A Rússia deve garantir a segurança do fornecimento de energia e abrir-se ao investimento europeu. O embaixador russo em Bruxelas, Vladimir Chizhov, garante que Moscovo é um aliado de confiança: “A Rússia não quer o controlo exclusivo dos gasodutos. Calculamos que, no futuro, a Europa vá precisar de muito mais energia, talvez de fontes diferentes, mas qualquer que seja a procura, do lado russo, as nossas companhias irão executar o pedido prontamente. A longo prazo, certamente que continuaremos de olhos postos numa cooperação reforçada com os nossos clientes europeus.”

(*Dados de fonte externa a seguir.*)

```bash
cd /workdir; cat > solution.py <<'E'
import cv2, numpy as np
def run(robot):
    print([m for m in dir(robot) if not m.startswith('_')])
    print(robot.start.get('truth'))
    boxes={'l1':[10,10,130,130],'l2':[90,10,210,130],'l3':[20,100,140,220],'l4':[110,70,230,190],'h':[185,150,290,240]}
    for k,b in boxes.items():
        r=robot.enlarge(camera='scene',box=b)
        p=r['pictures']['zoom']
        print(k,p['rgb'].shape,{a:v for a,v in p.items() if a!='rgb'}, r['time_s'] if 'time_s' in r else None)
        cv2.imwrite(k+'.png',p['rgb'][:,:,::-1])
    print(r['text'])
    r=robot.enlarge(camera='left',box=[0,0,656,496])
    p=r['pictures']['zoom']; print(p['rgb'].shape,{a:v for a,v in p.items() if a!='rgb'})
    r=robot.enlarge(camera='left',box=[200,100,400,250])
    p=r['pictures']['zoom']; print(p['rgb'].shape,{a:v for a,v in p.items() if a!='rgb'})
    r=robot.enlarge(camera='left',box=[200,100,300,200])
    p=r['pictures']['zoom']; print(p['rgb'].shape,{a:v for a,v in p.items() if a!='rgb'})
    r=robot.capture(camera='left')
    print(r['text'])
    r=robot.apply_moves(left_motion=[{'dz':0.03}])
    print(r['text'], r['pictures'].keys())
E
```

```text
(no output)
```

A Rússia, estimam os analistas, não tem interesse em perder o seu principal cliente, em termos de energia. Mas a Europa, apesar de depender energeticamente de Moscovo, não deve rebaixar-se a qualquer preço, defende o eurodeputado polaco Jacek Saryusz-Wolski, presidente da comissão parlamentar de Negócios Estrangeiros: “Precisamos da Rússia, e da melhor cooperação possível – mas baseada em normas civilizadas, europeias e internacionais. É do nosso interesse económico que sejam impostas regras e que estas sejam respeitadas. E isto aplica-se igualmente a quem está interessado numa maior cooperação em termos de energia e de segurança, com a compra de gás e de petróleo. E a situação no Sul do Cáucaso é uma clara ameaça à segurança energética, à segurança dos investimentos das companhias europeias nos gasodutos e nos oleodutos russos. Por isso, os pontos de vista da segurança e da economia são convergentes e não divergentes.”

Outra medida que os Vinte e Sete poderão aplicar contra Moscovo é o congelamento das discussões para a supressão de vistos. Bruxelas tinha-se comprometido a suprimir os vistos dos cidadãos russos que viajem para a Europa.